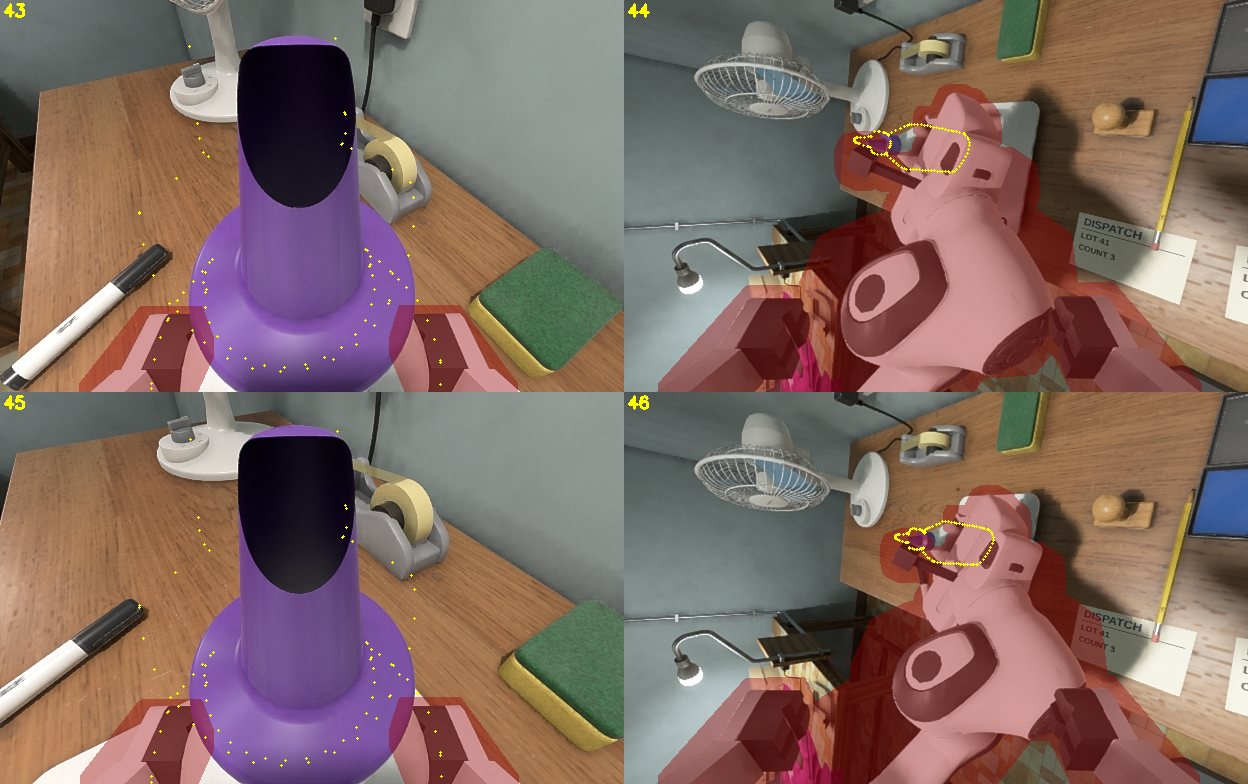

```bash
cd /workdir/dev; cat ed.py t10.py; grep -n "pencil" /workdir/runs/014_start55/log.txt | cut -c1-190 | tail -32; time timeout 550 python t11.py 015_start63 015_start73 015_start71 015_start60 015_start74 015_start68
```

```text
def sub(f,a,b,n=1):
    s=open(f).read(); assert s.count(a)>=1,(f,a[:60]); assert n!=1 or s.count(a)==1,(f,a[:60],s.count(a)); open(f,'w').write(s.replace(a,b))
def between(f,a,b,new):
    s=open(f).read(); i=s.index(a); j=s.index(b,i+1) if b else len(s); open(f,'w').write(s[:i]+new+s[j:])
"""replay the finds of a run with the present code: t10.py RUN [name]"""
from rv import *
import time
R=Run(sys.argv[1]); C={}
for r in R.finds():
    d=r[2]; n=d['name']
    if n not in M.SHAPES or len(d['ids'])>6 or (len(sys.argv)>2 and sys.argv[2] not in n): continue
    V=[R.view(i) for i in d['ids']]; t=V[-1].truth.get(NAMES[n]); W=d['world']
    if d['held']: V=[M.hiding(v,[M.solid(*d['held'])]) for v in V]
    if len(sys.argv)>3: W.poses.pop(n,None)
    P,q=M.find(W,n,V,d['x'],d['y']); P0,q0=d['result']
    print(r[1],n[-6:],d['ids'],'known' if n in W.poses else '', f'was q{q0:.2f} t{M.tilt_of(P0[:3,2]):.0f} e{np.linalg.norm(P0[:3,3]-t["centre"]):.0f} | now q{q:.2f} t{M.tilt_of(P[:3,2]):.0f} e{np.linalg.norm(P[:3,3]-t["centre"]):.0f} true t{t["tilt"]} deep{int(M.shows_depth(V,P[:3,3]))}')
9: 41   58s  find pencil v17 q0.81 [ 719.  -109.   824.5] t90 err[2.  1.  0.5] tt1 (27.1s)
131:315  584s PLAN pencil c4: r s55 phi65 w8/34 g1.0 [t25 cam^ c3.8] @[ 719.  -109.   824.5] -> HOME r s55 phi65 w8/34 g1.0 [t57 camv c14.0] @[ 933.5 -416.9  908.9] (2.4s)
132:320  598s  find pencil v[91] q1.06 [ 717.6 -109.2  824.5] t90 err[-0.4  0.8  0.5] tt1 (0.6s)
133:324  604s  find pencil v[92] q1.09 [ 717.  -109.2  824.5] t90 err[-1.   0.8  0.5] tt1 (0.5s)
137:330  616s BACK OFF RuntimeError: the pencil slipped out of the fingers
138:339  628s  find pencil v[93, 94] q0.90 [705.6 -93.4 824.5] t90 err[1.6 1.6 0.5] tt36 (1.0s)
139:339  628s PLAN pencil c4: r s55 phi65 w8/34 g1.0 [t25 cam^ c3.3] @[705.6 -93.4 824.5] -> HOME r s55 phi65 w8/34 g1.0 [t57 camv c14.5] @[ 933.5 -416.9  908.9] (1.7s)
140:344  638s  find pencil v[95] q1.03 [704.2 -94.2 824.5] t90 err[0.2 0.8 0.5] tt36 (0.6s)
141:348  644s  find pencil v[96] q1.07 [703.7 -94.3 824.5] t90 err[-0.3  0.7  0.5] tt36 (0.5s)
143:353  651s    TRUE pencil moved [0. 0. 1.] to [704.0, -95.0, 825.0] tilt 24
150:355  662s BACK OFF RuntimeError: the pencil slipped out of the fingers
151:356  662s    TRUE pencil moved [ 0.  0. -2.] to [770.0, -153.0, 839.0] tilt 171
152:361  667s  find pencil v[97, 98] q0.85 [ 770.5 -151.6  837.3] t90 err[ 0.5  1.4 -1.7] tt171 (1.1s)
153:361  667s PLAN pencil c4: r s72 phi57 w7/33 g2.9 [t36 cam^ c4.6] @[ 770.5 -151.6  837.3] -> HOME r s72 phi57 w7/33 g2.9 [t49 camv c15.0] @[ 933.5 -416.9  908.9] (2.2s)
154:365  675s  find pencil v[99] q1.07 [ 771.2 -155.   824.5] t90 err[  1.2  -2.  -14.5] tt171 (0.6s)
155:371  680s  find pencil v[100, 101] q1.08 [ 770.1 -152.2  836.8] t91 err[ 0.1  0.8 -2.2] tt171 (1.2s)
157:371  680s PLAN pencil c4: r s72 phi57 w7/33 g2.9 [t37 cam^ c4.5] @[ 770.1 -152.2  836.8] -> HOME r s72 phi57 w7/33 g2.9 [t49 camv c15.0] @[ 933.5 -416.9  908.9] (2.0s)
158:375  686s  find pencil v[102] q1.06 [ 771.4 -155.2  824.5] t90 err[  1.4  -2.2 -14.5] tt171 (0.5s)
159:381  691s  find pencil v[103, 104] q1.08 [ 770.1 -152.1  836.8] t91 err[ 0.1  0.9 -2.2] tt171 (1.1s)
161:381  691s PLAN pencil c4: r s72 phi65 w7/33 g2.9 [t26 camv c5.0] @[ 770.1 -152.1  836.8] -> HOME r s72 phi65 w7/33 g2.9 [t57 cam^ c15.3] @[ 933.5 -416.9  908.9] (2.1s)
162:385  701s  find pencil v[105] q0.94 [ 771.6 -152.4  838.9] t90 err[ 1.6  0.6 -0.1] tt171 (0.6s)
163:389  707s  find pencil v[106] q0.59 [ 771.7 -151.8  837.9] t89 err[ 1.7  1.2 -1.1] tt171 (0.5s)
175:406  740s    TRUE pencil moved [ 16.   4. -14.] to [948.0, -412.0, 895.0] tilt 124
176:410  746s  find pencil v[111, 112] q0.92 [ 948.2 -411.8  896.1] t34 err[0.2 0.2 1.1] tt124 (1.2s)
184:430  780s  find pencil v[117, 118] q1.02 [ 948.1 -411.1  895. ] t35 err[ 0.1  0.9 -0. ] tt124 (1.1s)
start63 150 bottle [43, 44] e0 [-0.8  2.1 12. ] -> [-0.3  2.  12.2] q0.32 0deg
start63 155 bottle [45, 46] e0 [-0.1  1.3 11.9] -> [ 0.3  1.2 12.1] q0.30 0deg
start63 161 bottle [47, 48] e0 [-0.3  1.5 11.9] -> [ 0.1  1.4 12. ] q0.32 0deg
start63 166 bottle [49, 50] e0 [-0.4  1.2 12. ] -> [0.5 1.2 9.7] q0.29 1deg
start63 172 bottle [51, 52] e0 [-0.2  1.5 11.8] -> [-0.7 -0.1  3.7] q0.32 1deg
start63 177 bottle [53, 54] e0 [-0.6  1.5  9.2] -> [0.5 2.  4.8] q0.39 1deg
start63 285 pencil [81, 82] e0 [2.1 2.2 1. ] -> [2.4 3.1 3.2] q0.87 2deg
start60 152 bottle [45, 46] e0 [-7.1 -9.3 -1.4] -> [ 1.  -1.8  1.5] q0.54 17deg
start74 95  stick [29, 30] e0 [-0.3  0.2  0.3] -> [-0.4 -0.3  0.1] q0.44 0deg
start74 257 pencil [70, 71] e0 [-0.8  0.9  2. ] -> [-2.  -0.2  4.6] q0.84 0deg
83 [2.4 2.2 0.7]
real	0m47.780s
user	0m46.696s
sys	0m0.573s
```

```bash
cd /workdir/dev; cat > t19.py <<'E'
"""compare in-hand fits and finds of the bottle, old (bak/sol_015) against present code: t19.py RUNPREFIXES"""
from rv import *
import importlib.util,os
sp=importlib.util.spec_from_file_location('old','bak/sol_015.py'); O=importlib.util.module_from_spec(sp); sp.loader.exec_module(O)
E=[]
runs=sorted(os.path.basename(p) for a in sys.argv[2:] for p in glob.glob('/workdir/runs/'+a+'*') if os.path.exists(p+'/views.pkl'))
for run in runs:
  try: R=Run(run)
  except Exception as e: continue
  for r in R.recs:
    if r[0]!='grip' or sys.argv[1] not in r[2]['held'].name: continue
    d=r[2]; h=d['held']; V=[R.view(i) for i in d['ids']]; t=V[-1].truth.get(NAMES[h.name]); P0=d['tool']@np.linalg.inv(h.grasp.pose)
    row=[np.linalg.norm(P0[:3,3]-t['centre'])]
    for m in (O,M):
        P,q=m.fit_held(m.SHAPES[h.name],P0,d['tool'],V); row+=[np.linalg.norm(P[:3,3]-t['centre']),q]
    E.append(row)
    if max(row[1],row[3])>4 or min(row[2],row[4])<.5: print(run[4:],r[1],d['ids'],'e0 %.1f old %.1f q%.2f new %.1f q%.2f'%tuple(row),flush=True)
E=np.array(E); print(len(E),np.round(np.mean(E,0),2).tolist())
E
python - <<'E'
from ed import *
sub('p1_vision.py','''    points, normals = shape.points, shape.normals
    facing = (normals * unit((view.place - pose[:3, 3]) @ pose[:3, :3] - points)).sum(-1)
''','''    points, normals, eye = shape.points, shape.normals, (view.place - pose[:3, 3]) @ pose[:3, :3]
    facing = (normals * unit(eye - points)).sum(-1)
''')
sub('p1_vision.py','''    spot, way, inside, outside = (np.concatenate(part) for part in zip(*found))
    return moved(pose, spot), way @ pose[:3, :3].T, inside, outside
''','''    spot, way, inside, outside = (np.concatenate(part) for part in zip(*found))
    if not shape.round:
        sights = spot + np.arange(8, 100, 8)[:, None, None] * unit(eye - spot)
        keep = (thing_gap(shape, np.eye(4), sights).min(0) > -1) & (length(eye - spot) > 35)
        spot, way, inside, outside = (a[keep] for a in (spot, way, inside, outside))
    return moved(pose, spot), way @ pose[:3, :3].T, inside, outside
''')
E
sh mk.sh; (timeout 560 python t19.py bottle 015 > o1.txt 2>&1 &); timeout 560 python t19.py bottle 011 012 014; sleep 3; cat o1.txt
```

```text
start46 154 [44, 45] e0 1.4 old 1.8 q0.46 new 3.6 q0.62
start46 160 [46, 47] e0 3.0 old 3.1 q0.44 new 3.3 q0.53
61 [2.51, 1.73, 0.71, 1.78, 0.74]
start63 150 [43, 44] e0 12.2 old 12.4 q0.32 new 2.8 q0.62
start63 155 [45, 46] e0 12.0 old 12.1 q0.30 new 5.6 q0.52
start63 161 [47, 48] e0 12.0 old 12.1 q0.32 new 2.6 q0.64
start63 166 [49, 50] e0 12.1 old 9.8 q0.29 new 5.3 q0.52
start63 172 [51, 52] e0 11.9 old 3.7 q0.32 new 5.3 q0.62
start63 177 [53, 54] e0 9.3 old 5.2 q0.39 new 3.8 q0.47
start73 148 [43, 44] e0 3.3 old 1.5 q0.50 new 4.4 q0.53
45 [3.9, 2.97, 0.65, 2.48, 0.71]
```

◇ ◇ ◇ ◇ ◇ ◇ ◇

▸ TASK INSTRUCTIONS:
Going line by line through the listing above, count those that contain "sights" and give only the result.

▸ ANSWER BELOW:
2